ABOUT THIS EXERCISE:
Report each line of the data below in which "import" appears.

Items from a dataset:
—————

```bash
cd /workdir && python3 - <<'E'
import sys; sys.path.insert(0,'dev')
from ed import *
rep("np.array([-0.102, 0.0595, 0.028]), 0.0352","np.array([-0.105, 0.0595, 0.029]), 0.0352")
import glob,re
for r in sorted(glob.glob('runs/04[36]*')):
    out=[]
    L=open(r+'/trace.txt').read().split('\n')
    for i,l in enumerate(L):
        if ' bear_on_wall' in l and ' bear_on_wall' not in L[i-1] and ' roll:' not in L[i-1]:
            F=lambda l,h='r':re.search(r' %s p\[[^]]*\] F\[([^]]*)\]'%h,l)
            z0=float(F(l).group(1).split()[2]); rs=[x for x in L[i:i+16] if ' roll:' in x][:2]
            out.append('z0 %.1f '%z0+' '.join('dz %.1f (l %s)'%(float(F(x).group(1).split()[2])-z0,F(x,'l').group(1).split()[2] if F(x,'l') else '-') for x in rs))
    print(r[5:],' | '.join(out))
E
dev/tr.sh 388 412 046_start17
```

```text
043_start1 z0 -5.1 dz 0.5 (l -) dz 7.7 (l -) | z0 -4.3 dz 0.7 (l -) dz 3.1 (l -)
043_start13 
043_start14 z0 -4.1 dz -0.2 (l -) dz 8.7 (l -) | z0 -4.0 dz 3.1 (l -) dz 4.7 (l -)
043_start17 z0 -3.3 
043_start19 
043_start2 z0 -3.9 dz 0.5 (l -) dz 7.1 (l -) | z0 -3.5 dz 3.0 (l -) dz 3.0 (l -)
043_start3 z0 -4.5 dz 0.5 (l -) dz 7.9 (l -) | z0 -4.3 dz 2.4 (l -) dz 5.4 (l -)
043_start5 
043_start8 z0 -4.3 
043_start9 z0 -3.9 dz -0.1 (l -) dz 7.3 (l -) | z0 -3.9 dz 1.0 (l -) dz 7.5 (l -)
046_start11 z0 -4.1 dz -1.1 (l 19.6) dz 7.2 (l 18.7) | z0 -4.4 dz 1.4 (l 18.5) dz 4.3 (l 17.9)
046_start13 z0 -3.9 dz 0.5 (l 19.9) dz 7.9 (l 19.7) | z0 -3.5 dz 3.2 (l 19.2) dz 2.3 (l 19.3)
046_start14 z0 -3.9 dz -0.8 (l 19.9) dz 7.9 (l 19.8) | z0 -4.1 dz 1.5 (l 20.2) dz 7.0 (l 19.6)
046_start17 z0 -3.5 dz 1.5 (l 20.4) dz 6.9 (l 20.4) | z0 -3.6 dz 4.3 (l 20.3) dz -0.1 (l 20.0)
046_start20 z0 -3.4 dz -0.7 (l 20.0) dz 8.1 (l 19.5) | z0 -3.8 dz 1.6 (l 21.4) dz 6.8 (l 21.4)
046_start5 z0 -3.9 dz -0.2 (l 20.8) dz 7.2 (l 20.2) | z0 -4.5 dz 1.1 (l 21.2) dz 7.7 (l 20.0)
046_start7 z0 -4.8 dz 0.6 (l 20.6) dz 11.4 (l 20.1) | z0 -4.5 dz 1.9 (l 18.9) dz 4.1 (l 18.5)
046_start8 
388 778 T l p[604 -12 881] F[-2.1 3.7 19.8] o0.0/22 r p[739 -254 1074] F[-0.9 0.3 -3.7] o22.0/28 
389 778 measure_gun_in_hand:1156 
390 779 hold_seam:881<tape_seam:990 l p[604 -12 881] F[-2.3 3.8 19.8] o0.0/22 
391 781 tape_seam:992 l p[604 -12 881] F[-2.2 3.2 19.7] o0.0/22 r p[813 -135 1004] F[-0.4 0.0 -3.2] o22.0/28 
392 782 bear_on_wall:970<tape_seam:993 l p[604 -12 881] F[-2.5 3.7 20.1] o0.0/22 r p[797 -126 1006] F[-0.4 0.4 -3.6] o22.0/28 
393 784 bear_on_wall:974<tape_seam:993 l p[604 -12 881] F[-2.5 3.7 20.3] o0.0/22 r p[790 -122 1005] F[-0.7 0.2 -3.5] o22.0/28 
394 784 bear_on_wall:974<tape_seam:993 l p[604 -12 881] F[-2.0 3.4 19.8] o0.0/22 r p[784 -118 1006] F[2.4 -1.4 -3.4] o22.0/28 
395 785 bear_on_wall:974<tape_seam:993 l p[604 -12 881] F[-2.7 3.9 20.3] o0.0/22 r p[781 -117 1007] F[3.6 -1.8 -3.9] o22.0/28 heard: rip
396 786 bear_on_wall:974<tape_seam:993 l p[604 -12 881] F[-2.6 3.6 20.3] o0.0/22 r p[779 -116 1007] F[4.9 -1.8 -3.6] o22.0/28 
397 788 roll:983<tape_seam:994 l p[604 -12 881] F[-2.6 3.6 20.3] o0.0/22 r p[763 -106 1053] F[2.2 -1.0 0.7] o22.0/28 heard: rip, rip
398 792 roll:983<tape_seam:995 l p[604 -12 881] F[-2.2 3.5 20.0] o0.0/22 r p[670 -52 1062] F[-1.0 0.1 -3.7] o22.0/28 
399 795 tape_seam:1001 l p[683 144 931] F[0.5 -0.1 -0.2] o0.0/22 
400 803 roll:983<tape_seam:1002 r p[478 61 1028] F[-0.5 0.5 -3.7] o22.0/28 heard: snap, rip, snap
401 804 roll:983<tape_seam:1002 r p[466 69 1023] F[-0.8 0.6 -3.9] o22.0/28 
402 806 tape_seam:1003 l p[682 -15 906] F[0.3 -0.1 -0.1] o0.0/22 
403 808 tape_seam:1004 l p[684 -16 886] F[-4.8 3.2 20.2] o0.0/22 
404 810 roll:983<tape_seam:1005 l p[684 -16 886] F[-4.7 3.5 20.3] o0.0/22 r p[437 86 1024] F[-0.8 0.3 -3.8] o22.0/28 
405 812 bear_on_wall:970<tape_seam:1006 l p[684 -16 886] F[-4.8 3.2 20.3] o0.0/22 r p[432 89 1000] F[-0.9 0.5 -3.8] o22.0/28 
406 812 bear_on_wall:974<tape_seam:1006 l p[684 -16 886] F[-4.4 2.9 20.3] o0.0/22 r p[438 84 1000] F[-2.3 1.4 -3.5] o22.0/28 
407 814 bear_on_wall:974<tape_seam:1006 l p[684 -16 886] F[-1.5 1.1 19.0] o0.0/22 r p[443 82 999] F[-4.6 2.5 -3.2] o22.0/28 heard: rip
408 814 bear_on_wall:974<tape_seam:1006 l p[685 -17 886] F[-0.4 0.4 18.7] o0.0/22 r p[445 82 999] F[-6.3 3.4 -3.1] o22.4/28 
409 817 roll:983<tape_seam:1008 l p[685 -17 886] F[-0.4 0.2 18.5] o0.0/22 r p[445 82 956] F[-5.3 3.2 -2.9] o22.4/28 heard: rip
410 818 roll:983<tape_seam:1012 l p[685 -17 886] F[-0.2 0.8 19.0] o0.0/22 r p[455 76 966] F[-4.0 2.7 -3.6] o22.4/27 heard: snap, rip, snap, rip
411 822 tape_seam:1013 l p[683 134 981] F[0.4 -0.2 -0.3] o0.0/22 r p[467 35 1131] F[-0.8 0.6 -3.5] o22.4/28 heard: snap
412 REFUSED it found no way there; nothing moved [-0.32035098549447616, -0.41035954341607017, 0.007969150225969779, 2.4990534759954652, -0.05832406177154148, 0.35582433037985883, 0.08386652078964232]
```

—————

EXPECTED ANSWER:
import sys; sys.path.insert(0,'dev')
from ed import *
import glob,re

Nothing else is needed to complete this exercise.